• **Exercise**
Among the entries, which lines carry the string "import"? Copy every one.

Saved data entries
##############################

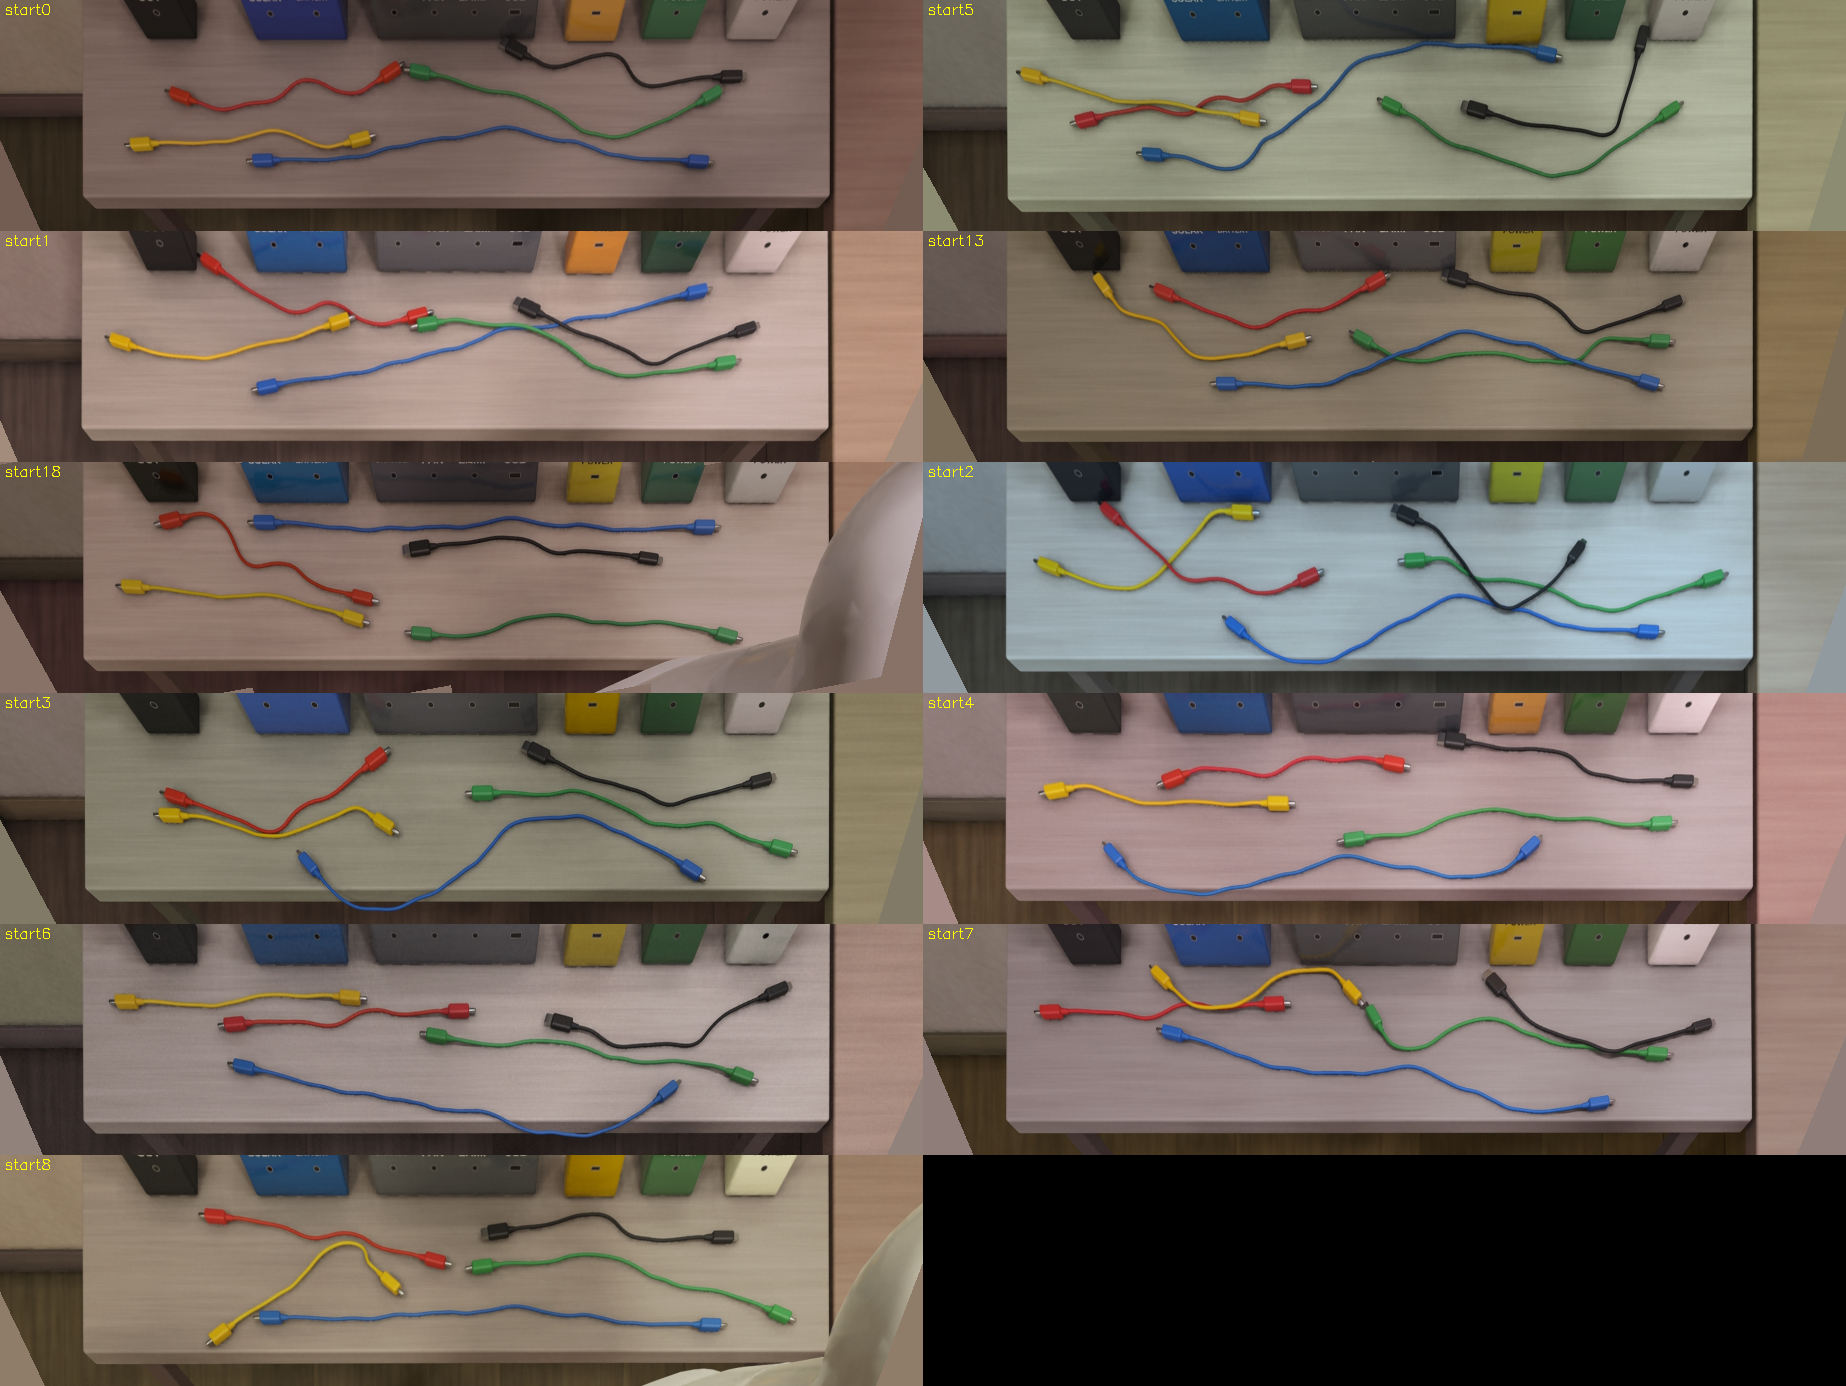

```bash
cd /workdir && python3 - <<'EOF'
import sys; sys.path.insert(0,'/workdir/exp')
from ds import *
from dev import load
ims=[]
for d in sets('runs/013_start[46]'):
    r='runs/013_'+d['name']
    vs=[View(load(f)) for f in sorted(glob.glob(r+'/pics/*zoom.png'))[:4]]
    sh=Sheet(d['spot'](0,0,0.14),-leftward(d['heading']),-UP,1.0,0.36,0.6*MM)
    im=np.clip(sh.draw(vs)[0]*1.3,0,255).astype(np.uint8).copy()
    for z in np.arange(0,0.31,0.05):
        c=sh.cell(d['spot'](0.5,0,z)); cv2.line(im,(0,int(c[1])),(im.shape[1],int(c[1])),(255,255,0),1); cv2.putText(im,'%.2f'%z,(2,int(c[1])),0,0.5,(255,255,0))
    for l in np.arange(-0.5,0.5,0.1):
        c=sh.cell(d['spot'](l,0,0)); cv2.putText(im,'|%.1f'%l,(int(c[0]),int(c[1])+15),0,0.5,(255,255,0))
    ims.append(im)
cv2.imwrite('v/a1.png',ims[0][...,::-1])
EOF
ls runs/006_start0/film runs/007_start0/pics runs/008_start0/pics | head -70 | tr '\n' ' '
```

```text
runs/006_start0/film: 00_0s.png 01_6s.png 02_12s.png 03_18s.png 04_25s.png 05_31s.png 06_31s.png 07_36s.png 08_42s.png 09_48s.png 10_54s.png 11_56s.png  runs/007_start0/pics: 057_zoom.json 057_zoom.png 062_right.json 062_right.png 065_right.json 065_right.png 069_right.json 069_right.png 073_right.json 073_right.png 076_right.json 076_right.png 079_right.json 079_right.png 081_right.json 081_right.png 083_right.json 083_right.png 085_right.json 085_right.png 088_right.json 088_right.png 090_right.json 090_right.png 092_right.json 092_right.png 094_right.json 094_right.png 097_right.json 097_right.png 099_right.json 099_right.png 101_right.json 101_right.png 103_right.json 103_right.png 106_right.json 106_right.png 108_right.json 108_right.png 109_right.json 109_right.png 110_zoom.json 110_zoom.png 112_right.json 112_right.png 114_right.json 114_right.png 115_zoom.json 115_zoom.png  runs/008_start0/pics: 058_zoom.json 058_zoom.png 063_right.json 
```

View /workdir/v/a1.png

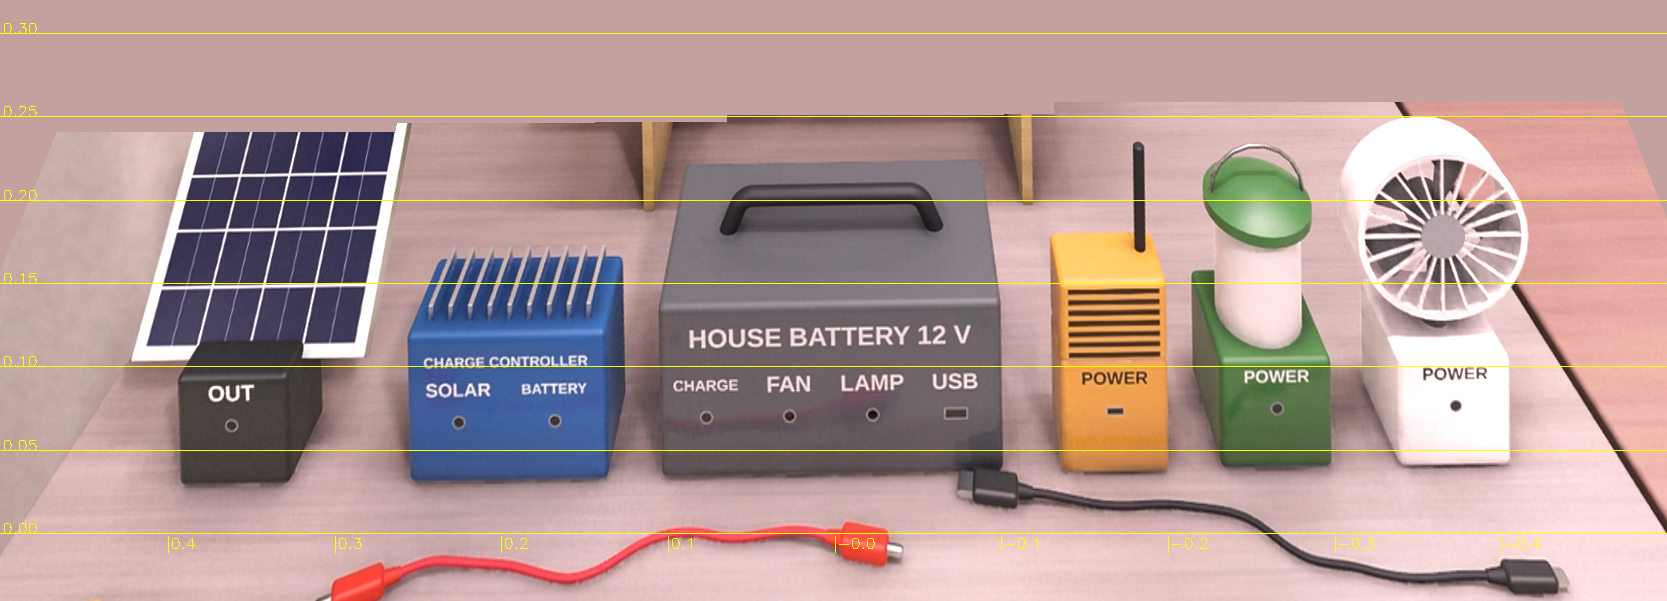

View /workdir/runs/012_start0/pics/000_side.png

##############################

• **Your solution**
import sys; sys.path.insert(0,'/workdir/exp')
from ds import *
from dev import load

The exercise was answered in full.